A Christmas Metaphor

I used to keep a fish tank. It required some work but I really enjoyed my fish.Imagine that you had a big complicated saltwater fish tank. You designed it to be a perfectly balanced ecosystem: live plants to make oxygen, snails and catfish to clean out algae, and a mix of beautiful, compatible exotic fish. And you enjoyed your fish. You cared for them, worried about them, even loved them.

But, over time, things got out of balance. Unwanted species of algae, parasites, and bacteria moved in. You woke up one morning and your aquarium was an algae choked, fetid mess. You couldn’t see your fish for the scum. In fact they were struggling to stay alive. They had even begun to eat one another.

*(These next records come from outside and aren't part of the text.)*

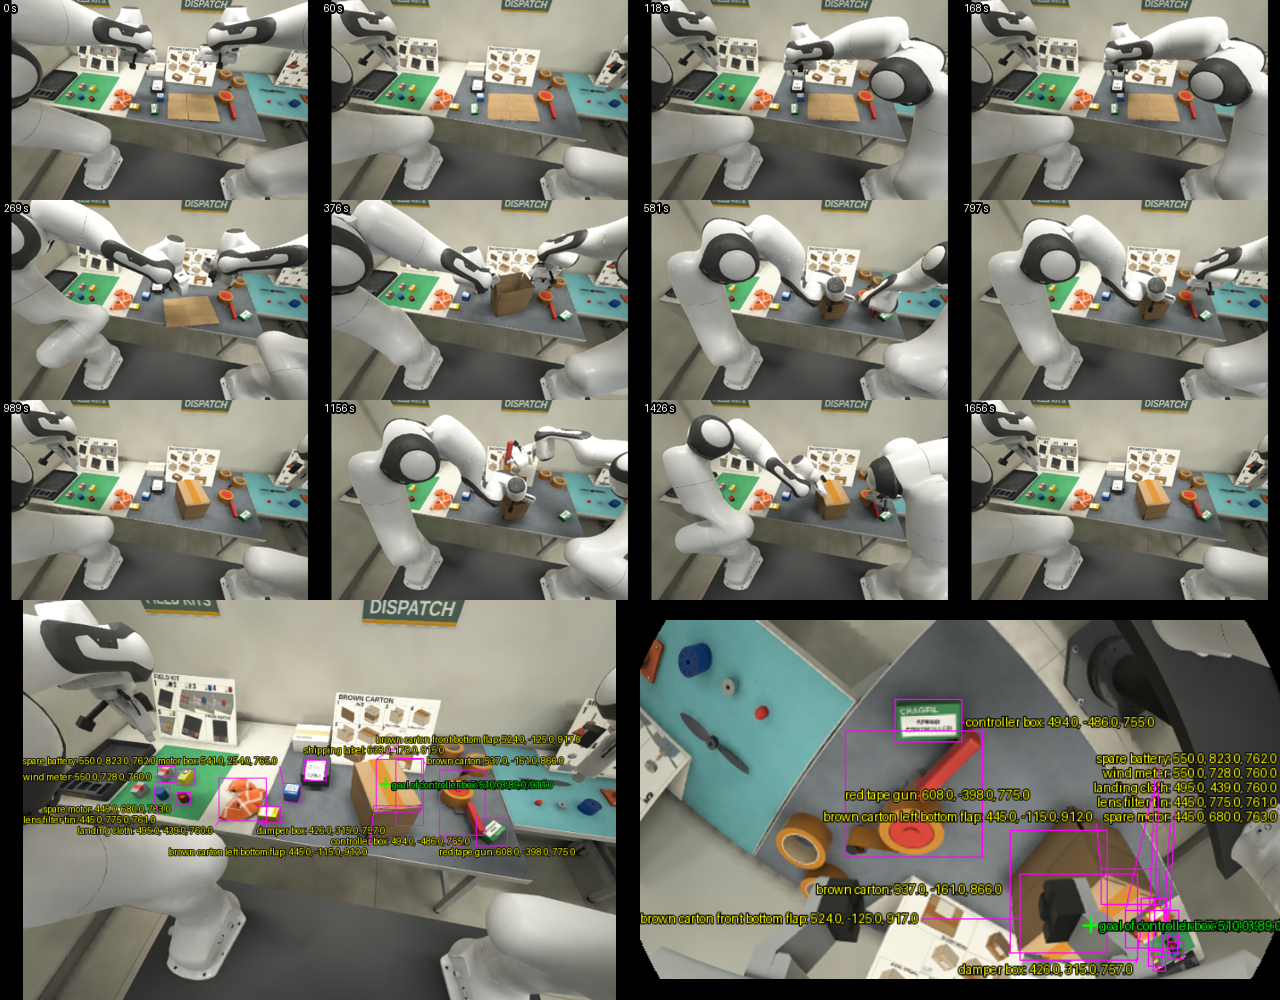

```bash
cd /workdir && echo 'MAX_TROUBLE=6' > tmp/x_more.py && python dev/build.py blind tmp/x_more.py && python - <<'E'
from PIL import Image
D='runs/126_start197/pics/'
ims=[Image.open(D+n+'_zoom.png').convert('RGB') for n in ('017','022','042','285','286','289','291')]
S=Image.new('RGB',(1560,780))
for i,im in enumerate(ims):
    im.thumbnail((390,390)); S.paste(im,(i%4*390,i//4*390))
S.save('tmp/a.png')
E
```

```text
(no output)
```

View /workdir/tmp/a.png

At this point you have two options:

Flush the fish down the toilet, dump the aquarium in the backyard, and take up stamp collecting.

Stick your hand down into the fetid, septic mess and clean the aquarium.

Option 1 is certainly the easy choice.

Option 2 is no fun. It even involves some personal risk. I know a guy who got a horrible infection cleaning his aquarium……almost lost a hand.

But, he saved his fish.

This is much like the quandary that confronted God toward the end of the old testament. Flush his creation, including us, down the toilet or clean up the mess…….at a significant personal cost.

God chose to clean up the mess…….our mess.

He stuck his hand into the fish tank. This is clearly not the face of God that dominates the old testament. This is not the God that Dawkins describes in “The God Delusion”:

“The God of the Old Testament is arguably the most unpleasant character in all fiction: jealous and proud of it; a petty, unjust, unforgiving control-freak; a vindictive, bloodthirsty ethnic cleanser; a misogynistic, homophobic, racist, infanticidal, genocidal, filicidal, pestilential, megalomaniacal, sadomasochistic, capriciously malevolent bully.”

I have often marvelled that Dawkins would unleash such a stream of invective at an entity that he doesn’t even believe exists…….a discussion, perhaps, for another day.

Jesus, in the New Testament. is a completely different face of God……but, make no mistake, he is the same God.

So, why the big change…….what was God’s motivation?

Justice

Persistence

Mercy

Love

Obviously, not Justice. Possibly persistence At least in part mercy.

But, behind that mercy, the driving force was, is, and always will be love. Love is the motivating force behind every act of God, from creation, to incarnation, to ministry, to resurrection, to pentecost, to paradise, and yes…….to hell. Jesus is that face of God incarnate.

Jesus is the love of God incarnate.

God’s love is a parental love. This is the central feature of God’s character. He wants…….demands…..relationship with us so that we can participate in his love. If we reject that relationship……..we reject his love.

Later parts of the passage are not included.